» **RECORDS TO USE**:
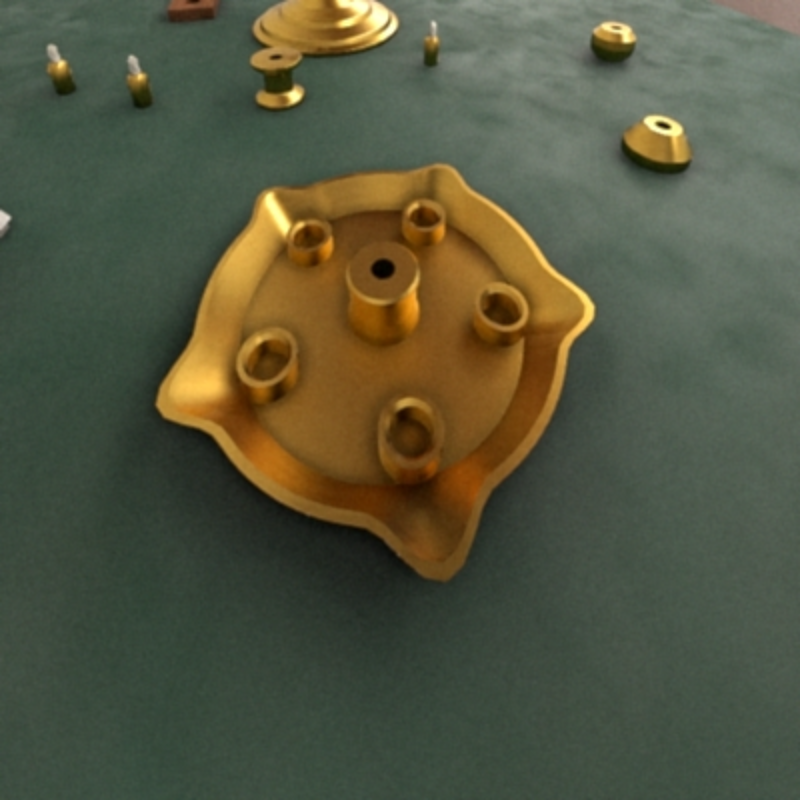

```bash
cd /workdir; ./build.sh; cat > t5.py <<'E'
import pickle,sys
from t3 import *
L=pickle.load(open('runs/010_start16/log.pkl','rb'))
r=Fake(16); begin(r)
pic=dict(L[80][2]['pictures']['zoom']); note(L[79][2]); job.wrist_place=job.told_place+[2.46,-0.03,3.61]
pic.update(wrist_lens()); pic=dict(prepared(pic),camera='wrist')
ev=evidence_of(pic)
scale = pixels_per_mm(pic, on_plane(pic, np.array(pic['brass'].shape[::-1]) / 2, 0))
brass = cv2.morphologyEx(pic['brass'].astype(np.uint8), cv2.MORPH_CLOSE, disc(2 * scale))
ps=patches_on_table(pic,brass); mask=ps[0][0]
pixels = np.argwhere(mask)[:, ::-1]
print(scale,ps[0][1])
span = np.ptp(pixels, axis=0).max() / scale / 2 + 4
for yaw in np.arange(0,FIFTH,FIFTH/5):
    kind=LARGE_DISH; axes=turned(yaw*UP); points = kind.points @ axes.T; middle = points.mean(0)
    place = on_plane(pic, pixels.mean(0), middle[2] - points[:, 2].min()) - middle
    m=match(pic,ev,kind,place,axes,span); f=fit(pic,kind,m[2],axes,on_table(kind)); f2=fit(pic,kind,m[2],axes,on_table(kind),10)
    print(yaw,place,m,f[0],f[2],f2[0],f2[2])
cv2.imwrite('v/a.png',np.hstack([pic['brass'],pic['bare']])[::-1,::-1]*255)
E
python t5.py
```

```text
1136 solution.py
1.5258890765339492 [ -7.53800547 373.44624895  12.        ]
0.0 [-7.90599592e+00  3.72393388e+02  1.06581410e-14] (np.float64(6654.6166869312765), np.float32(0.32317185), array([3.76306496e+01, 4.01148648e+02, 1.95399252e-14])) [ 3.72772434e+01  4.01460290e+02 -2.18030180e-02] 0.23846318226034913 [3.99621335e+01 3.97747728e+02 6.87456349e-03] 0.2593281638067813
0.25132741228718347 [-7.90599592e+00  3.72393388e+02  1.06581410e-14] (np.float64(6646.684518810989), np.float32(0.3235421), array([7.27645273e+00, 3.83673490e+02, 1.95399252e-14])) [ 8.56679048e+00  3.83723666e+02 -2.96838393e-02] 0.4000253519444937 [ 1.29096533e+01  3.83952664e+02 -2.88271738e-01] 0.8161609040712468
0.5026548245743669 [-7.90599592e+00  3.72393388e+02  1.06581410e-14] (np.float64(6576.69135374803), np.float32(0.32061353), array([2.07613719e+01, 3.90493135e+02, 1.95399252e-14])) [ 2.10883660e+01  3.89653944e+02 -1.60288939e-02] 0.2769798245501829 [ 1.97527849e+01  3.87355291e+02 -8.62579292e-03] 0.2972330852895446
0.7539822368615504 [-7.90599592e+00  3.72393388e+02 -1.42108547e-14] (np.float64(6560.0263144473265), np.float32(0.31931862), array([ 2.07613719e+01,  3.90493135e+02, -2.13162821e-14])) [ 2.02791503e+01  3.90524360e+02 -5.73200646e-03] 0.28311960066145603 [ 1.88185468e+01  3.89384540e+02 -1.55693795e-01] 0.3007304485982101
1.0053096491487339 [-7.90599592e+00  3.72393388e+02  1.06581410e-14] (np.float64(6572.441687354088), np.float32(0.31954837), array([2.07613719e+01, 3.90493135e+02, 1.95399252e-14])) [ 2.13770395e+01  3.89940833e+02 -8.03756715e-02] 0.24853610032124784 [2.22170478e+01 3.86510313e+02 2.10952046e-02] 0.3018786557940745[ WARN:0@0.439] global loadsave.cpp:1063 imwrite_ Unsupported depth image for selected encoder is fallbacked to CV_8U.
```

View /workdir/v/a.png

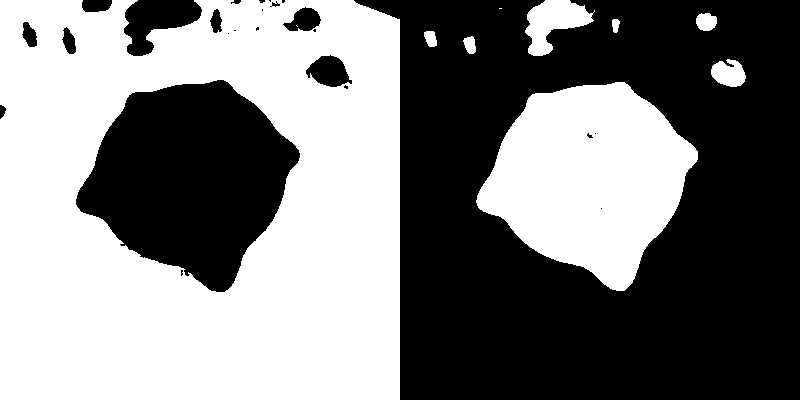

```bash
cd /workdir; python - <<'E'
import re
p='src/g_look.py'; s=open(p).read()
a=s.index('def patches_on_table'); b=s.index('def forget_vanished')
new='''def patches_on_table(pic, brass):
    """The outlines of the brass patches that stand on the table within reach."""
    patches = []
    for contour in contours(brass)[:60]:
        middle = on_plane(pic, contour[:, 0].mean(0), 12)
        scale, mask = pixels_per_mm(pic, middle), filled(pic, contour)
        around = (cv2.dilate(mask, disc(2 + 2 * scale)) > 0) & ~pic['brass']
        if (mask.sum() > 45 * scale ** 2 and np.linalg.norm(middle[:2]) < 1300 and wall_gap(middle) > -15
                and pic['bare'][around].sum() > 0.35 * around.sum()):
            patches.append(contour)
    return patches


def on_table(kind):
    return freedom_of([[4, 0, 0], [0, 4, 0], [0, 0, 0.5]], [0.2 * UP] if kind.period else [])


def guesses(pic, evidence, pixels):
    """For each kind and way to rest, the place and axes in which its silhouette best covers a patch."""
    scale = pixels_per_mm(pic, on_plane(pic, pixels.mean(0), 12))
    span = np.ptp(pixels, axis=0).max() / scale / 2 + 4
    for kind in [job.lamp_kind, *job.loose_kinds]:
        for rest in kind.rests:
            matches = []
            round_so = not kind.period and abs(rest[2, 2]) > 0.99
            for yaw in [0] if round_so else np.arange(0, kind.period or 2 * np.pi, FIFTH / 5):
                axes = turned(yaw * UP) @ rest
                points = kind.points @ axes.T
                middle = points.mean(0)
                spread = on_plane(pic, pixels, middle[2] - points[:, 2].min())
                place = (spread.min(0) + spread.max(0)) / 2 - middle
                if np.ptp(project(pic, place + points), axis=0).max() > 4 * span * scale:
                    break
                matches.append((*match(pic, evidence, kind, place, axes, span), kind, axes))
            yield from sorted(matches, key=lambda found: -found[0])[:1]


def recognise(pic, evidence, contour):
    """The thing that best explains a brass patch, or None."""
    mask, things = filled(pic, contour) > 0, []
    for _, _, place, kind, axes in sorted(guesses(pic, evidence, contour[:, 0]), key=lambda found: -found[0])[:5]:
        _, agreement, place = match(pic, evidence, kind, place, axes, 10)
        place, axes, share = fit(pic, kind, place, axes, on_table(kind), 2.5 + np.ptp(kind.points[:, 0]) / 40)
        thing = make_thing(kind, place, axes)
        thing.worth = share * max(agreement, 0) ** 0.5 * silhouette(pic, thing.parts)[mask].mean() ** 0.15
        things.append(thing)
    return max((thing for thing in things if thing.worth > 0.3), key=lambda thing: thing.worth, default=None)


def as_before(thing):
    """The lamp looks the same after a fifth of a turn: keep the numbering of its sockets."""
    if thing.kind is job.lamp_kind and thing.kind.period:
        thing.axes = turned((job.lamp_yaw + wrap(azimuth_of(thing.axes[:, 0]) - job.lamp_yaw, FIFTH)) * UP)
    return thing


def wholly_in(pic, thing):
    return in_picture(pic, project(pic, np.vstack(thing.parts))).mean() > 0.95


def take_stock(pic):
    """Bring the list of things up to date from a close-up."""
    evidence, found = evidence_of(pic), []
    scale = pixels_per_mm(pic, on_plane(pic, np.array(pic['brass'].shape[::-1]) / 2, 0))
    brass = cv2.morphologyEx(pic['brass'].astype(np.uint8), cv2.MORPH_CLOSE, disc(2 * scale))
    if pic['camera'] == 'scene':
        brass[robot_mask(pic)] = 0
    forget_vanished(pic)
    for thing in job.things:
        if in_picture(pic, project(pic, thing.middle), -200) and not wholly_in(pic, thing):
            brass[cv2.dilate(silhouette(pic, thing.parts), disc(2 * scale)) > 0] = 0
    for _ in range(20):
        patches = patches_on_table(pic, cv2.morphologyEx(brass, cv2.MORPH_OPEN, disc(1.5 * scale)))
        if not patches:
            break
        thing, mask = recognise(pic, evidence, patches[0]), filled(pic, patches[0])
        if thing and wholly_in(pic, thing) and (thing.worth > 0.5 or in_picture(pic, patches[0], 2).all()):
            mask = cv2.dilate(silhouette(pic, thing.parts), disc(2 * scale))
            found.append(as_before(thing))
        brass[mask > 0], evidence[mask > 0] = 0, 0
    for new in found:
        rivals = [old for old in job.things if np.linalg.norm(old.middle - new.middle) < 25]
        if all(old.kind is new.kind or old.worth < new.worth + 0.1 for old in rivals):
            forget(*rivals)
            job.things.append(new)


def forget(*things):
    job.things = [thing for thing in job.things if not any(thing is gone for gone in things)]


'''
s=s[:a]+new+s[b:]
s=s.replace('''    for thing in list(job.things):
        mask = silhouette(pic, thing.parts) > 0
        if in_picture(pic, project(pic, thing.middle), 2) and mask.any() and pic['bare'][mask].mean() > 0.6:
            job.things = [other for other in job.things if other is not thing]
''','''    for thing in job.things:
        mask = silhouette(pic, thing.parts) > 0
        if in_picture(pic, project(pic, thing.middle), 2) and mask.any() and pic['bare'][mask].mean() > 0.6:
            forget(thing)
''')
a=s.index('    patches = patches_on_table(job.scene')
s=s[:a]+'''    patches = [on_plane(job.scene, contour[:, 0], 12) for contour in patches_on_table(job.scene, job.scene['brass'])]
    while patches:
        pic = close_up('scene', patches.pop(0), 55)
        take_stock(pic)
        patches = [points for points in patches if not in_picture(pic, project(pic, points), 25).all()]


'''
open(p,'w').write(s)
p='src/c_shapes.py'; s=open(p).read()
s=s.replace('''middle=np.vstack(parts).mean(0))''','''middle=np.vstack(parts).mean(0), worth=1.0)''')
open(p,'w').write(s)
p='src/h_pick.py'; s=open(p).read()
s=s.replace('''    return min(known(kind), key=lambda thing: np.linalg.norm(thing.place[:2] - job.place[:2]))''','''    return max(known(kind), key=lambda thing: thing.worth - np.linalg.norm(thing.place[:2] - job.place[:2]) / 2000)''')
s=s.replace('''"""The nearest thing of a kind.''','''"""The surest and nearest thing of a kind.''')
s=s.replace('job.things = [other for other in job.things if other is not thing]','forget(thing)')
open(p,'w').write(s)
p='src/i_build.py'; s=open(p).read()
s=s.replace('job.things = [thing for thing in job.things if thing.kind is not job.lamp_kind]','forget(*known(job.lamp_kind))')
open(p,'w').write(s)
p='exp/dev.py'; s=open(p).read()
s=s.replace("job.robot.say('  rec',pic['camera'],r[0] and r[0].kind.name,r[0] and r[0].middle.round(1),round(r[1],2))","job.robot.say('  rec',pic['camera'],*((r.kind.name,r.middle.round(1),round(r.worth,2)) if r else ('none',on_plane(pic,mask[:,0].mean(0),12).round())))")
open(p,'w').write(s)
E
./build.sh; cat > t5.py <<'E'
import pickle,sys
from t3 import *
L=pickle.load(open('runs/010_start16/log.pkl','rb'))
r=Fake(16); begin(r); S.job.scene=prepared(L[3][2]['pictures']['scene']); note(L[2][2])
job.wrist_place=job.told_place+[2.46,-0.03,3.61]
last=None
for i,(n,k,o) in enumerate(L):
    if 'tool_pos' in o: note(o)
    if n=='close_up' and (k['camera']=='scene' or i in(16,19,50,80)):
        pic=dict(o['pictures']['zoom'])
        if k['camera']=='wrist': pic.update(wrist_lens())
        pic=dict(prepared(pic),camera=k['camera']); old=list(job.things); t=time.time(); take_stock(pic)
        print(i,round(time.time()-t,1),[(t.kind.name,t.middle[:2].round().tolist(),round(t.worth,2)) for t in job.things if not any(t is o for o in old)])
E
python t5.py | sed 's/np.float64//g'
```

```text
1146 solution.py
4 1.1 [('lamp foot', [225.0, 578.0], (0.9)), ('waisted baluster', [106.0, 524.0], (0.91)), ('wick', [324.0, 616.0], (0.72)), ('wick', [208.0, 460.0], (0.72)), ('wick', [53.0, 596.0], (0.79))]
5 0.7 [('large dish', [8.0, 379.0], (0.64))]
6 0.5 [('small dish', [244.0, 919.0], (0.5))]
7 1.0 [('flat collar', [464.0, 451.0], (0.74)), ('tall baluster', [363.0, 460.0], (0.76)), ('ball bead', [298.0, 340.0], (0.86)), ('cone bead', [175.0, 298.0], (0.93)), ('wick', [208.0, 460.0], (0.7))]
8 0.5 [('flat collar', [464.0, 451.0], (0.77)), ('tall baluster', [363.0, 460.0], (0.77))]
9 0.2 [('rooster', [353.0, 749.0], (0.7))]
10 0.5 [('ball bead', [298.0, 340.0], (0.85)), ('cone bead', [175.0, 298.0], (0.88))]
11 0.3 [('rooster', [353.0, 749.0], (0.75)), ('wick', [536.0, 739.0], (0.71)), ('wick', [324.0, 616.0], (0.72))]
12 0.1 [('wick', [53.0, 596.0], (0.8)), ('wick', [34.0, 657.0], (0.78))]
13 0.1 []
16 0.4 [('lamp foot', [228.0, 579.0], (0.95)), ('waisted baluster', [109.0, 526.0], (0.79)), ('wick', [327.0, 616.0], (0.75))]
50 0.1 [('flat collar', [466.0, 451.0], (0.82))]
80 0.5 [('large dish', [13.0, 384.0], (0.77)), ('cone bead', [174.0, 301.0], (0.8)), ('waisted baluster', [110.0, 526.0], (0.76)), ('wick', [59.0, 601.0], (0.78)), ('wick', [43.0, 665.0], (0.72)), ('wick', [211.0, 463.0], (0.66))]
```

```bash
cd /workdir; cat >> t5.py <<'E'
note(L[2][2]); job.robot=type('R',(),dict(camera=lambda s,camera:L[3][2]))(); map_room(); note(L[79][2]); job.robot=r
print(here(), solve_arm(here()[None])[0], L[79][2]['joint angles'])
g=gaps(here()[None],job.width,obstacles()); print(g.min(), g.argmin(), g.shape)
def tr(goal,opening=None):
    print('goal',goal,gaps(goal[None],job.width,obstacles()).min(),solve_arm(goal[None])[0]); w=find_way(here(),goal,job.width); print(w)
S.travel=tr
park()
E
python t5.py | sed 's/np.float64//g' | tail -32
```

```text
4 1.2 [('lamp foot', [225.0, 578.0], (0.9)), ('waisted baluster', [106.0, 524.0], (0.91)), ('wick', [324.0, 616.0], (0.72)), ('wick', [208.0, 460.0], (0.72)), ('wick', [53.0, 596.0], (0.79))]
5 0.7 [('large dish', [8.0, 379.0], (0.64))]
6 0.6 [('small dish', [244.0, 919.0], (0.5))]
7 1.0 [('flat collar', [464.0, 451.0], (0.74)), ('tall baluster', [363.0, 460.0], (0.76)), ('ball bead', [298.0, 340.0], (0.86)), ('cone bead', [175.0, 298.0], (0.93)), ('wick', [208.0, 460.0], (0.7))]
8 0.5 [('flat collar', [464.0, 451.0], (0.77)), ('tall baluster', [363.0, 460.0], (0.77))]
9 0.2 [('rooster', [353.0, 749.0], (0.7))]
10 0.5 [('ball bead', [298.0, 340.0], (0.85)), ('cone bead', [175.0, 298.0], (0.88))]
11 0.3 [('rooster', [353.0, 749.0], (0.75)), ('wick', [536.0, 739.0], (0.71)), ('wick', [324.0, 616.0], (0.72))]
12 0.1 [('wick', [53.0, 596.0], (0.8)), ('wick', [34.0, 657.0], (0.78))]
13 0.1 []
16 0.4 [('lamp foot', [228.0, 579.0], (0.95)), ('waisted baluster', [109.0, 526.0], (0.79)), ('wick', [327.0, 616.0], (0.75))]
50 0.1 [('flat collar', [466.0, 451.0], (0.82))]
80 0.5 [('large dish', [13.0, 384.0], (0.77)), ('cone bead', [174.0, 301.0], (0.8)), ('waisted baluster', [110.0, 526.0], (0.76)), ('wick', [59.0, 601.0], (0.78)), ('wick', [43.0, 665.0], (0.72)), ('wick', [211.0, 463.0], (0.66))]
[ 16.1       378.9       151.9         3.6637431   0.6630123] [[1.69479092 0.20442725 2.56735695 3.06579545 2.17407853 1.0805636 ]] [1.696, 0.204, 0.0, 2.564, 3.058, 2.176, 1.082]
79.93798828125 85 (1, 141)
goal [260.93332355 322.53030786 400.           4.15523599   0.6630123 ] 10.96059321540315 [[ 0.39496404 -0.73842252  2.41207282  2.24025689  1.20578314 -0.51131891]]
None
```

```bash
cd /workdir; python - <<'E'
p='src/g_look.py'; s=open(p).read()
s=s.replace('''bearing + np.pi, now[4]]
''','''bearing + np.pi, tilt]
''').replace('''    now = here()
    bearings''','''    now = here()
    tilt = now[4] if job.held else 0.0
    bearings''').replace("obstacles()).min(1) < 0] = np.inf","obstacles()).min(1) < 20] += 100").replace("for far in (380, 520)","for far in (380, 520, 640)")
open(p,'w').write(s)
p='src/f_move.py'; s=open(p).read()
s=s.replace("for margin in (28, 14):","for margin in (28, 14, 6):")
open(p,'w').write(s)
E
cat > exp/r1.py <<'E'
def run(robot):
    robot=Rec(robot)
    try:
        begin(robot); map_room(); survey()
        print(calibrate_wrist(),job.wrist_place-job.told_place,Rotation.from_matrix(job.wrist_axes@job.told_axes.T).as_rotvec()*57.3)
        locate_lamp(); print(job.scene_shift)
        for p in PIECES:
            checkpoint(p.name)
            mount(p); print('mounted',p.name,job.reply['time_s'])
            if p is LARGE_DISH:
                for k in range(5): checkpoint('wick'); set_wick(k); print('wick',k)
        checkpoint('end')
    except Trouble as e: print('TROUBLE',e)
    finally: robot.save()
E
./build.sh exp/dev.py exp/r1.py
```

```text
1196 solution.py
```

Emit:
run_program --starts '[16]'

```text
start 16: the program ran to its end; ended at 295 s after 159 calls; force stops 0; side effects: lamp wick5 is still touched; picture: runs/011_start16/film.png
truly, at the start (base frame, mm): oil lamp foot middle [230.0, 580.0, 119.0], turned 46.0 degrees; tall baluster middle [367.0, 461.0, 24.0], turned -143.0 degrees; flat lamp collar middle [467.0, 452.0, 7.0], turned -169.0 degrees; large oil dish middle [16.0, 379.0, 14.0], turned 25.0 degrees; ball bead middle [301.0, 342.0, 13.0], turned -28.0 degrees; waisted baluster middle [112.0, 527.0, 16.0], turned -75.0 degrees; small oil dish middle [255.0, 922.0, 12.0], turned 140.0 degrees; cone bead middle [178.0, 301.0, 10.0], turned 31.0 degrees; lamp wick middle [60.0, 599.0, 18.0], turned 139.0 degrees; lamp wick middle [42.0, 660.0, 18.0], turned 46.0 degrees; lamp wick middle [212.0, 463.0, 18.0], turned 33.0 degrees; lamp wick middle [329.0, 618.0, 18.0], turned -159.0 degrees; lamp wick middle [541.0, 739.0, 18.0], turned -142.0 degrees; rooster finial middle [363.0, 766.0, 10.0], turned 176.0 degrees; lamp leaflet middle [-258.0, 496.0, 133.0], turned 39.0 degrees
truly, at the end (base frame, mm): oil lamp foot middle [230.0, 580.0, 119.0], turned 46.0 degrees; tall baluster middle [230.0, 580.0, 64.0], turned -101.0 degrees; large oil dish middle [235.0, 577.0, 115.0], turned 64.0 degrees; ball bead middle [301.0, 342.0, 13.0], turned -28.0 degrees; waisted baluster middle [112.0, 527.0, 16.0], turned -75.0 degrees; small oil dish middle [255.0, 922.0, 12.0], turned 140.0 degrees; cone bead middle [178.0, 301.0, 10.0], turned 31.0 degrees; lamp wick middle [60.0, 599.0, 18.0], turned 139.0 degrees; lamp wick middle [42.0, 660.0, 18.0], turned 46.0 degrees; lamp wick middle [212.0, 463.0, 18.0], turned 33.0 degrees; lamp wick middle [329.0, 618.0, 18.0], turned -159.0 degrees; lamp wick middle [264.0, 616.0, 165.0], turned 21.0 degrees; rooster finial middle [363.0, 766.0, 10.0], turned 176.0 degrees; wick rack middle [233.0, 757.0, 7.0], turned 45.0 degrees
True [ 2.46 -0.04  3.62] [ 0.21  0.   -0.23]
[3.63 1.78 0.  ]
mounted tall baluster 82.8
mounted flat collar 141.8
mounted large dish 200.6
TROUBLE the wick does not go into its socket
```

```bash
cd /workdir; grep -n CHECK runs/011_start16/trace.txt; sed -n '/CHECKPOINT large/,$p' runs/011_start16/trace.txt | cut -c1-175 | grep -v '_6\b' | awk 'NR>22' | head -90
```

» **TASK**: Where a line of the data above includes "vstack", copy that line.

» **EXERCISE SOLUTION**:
    return in_picture(pic, project(pic, np.vstack(thing.parts))).mean() > 0.95
s=s.replace('''middle=np.vstack(parts).mean(0))''','''middle=np.vstack(parts).mean(0), worth=1.0)''')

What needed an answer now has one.